WARREN SAVES LITTLE ROUND TOP. Gen. G. K. Warren, Meade's Chief of Engineers, after reviewing Sickles' line with Meade, rode to the crest of Little Round Top and found the hill, "the key to the Union position," unoccupied except by a signal station. Warren was informed by the signalmen that they believed Confederate troops lay concealed on the wooded ridge a mile to the west. Smith's New York battery, emplaced at Devil's Den, immediately was ordered to fire a shot into these woods. The missile, crashing through the trees, caused a sudden stir of the Confederates "which by the gleam of the reflected sunlight on their bayonets, revealed their long lines outflanking the position." Warren realized Longstreet would strike first at Little Round Top and he observed, too, the difficulty of shifting Sickles' position from Devil's Den to the hill.

At this very moment, Sykes' Fifth Corps, marching from its reserve position, began streaming across Cemetery Ridge toward the front. Warren sought aid from this corps. In answer to his plea for troops, the brigades of Vincent and Weed sprinted to Little Round Top. Law's Alabama troops were starting to scale the south slope of the hill when Vincent's men rushed to the attack. Weed's brigade, following closely, drove over the crest and engaged Robertson's Texans on the west slope. The arrival of Hazlett's battery on the summit of the hill is thus described by an eyewitness: "The passage of the six guns through the roadless woods and amongst the rocks was marvelous. Under ordinary circumstances it would have been considered an impossible fear, but the eagerness of the men . . . brought them without delay to the very summit where they went immediately into battle." A desperate hand-to-hand struggle ensued. Weed and Hazlett were killed, and Vincent was mortally wounded—all young soldiers of great promise.

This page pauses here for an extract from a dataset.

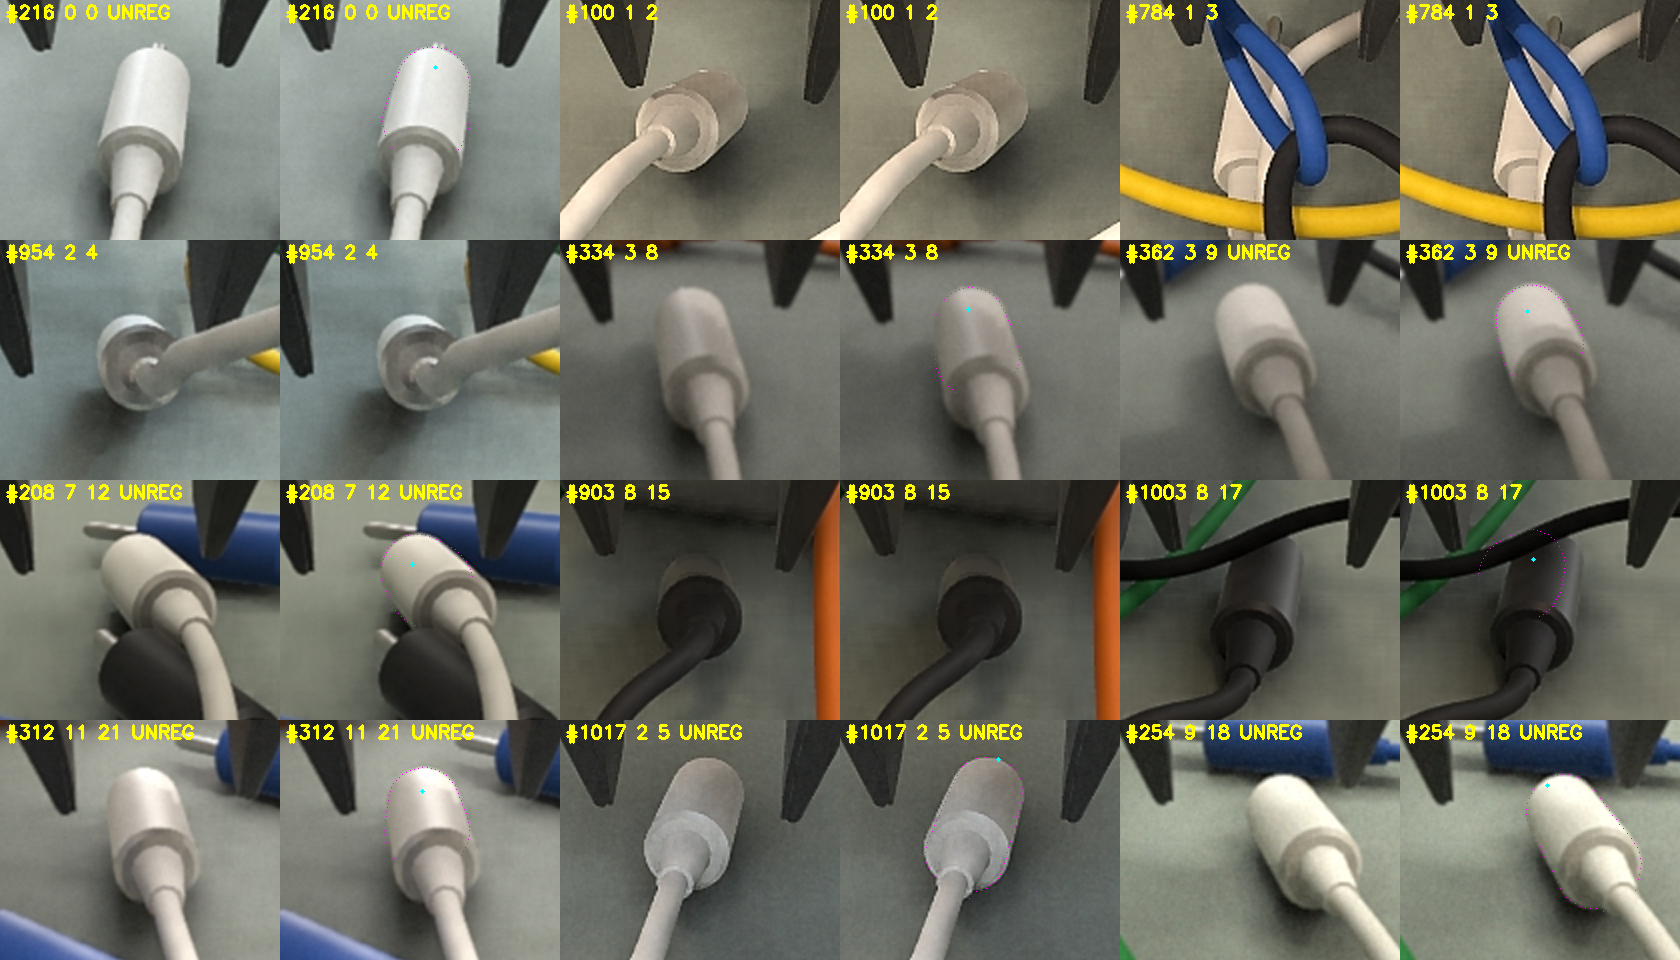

Dead Confederate sharpshooter
Dead Confederate sharpshooter at Devil's Den.
Gardner photograph.

While Law and Robertson fought on Little Round Top, their comrades struggled in the fields below. The Confederate drive was taken up in turn by the brigades of Benning, Anderson, Kershaw, Semmes, Barksdale, Wofford, Wilcox, Perry, and Wright against the divisions of three Federal corps in the Wheatfield, the Peach Orchard, and along the Emmitsburg Road. Four hours of desperate fighting broke the Peach Orchard salient, an angle in the Union line which was struck from the south and the west. It left the Wheatfield strewn with dead and wounded, and the base of Little Round Top a shambles. Sickles' men had been driven back, and Longstreet was now in possession of the west slope of Big Round Top, of Devil's Den, and the Peach Orchard. Little Round Top, that commanding landmark which, in Confederate hands would have unhinged the Union line on Cemetery Ridge, still remained in Union possession.